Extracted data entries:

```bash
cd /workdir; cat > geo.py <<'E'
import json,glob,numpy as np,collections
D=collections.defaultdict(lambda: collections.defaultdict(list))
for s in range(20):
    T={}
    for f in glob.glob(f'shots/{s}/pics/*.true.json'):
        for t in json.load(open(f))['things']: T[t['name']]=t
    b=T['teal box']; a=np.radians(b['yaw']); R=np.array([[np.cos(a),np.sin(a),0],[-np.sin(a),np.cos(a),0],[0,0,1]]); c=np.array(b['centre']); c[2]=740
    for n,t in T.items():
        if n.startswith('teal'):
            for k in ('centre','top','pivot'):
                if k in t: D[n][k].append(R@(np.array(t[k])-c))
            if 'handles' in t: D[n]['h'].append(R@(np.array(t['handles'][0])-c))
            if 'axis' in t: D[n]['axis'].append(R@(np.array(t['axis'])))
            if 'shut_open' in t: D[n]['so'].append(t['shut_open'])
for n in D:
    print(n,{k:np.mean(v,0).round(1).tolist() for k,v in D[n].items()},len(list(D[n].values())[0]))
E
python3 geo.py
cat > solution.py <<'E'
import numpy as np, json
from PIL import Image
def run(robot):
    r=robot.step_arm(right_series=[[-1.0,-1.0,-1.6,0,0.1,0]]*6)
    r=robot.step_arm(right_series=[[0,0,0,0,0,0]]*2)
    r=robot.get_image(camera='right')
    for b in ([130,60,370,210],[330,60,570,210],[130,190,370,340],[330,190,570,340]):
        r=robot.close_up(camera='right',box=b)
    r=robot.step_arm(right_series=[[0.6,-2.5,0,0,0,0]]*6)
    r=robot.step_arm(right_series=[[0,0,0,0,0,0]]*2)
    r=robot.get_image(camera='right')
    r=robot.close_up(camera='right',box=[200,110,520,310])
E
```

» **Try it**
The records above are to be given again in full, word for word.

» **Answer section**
```bash
cd /workdir; cat > geo.py <<'E'
import json,glob,numpy as np,collections
D=collections.defaultdict(lambda: collections.defaultdict(list))
for s in range(20):
    T={}
    for f in glob.glob(f'shots/{s}/pics/*.true.json'):
        for t in json.load(open(f))['things']: T[t['name']]=t
    b=T['teal box']; a=np.radians(b['yaw']); R=np.array([[np.cos(a),np.sin(a),0],[-np.sin(a),np.cos(a),0],[0,0,1]]); c=np.array(b['centre']); c[2]=740
    for n,t in T.items():
        if n.startswith('teal'):
            for k in ('centre','top','pivot'):
                if k in t: D[n][k].append(R@(np.array(t[k])-c))
            if 'handles' in t: D[n]['h'].append(R@(np.array(t['handles'][0])-c))
            if 'axis' in t: D[n]['axis'].append(R@(np.array(t['axis'])))
            if 'shut_open' in t: D[n]['so'].append(t['shut_open'])
for n in D:
    print(n,{k:np.mean(v,0).round(1).tolist() for k,v in D[n].items()},len(list(D[n].values())[0]))
E
python3 geo.py
cat > solution.py <<'E'
import numpy as np, json
from PIL import Image
def run(robot):
    r=robot.step_arm(right_series=[[-1.0,-1.0,-1.6,0,0.1,0]]*6)
    r=robot.step_arm(right_series=[[0,0,0,0,0,0]]*2)
    r=robot.get_image(camera='right')
    for b in ([130,60,370,210],[330,60,570,210],[130,190,370,340],[330,190,570,340]):
        r=robot.close_up(camera='right',box=b)
    r=robot.step_arm(right_series=[[0.6,-2.5,0,0,0,0]]*6)
    r=robot.step_arm(right_series=[[0,0,0,0,0,0]]*2)
    r=robot.get_image(camera='right')
    r=robot.close_up(camera='right',box=[200,110,520,310])
E
```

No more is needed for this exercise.